A head-on, elastic collision between two particles with equal initial speed v leaves the more massive particle (mass m1) at rest

ZanzabumX [31]

1/3 The key thing to remember about an elastic collision is that it preserves both momentum and kinetic energy.

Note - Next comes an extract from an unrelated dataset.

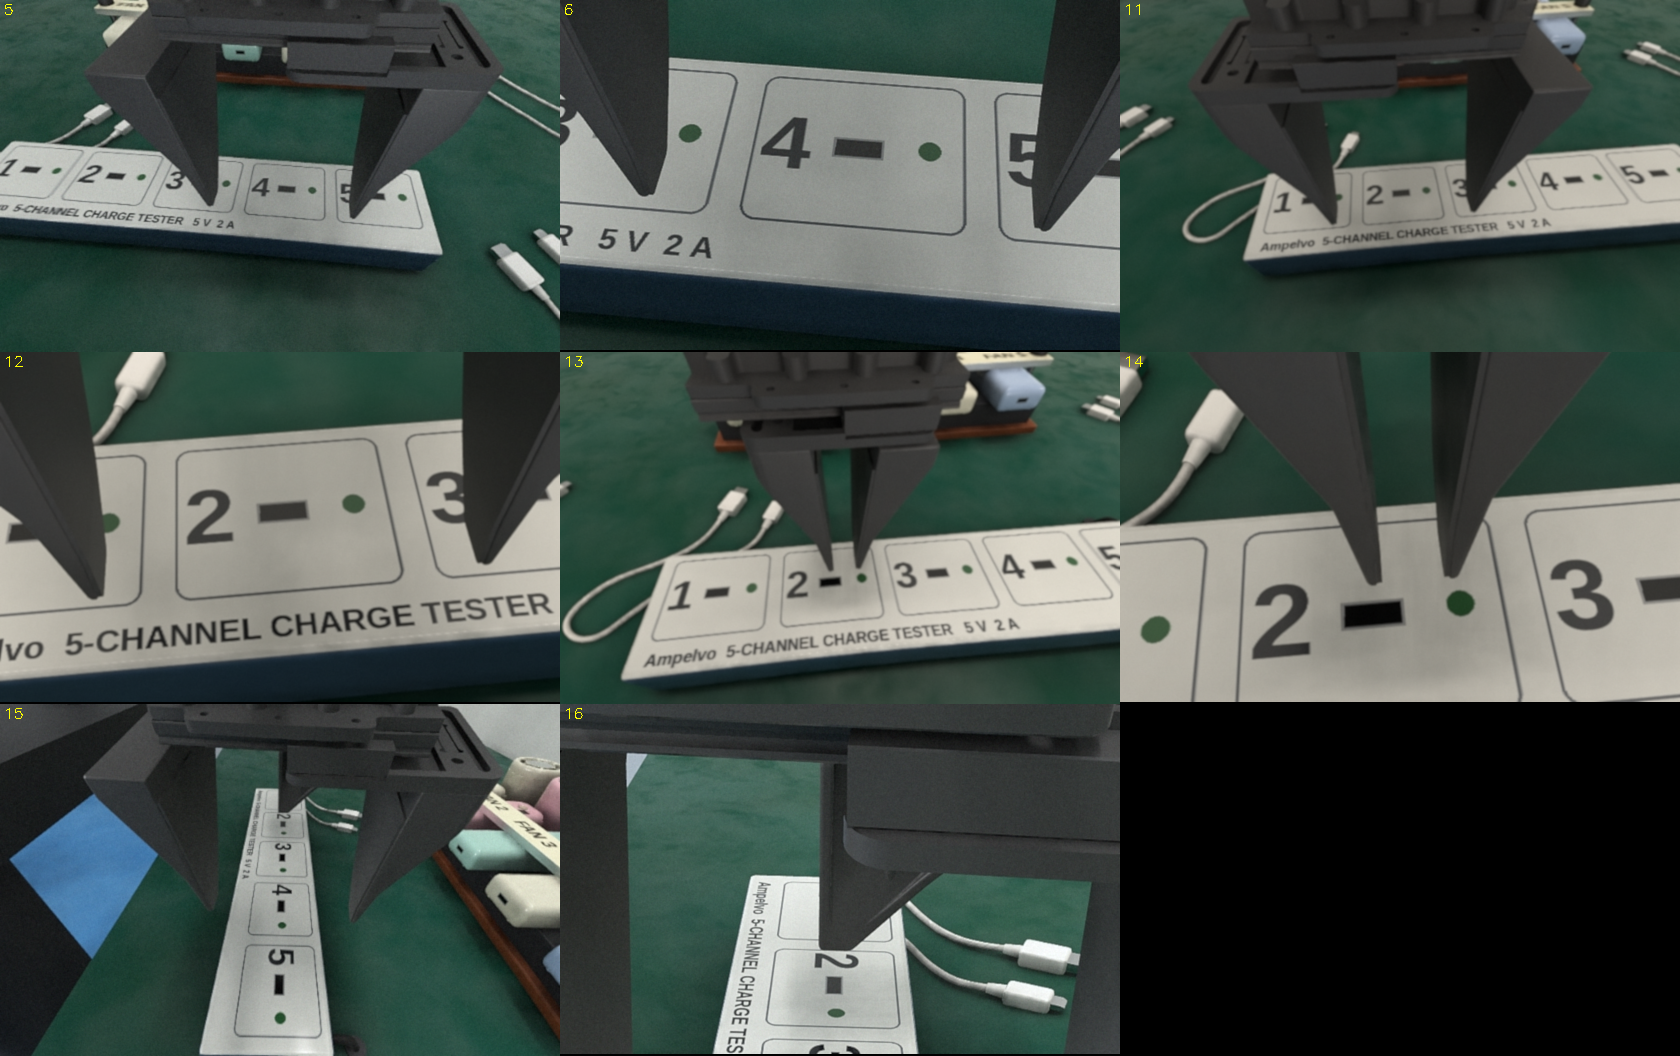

For this problem I will assume the more massive particle has a mass of 1 and that the initial velocities are 1 and -1. The ratio of the masses will be represented by the less massive particle and will have the value "r" The equation for kinetic energy is E = 1/2MV^2. So the energy for the system prior to collision is 0.5r(-1)^2 + 0.5(1)^2 = 0.5r + 0.5 The energy after the collision is 0.5rv^2 Setting the two equations equal to each other 0.5r + 0.5 = 0.5rv^2 r + 1 = rv^2 (r + 1)/r = v^2 sqrt((r + 1)/r) = v The momentum prior to collision is -1r + 1 Momentum after collision is rv Setting the equations equal to each other rv = -1r + 1 rv +1r = 1 r(v+1) = 1 Now we have 2 equations with 2 unknowns. sqrt((r + 1)/r) = v r(v+1) = 1 Substitute the value v in the 2nd equation with sqrt((r+1)/r) and solve for r. r(sqrt((r + 1)/r)+1) = 1 r*sqrt((r + 1)/r) + r = 1 r*sqrt(1+1/r) + r = 1 r*sqrt(1+1/r) = 1 - r r^2*(1+1/r) = 1 - 2r + r^2 r^2 + r = 1 - 2r + r^2 r = 1 - 2r 3r = 1 r = 1/3 So the less massive particle is 1/3 the mass of the more massive particle.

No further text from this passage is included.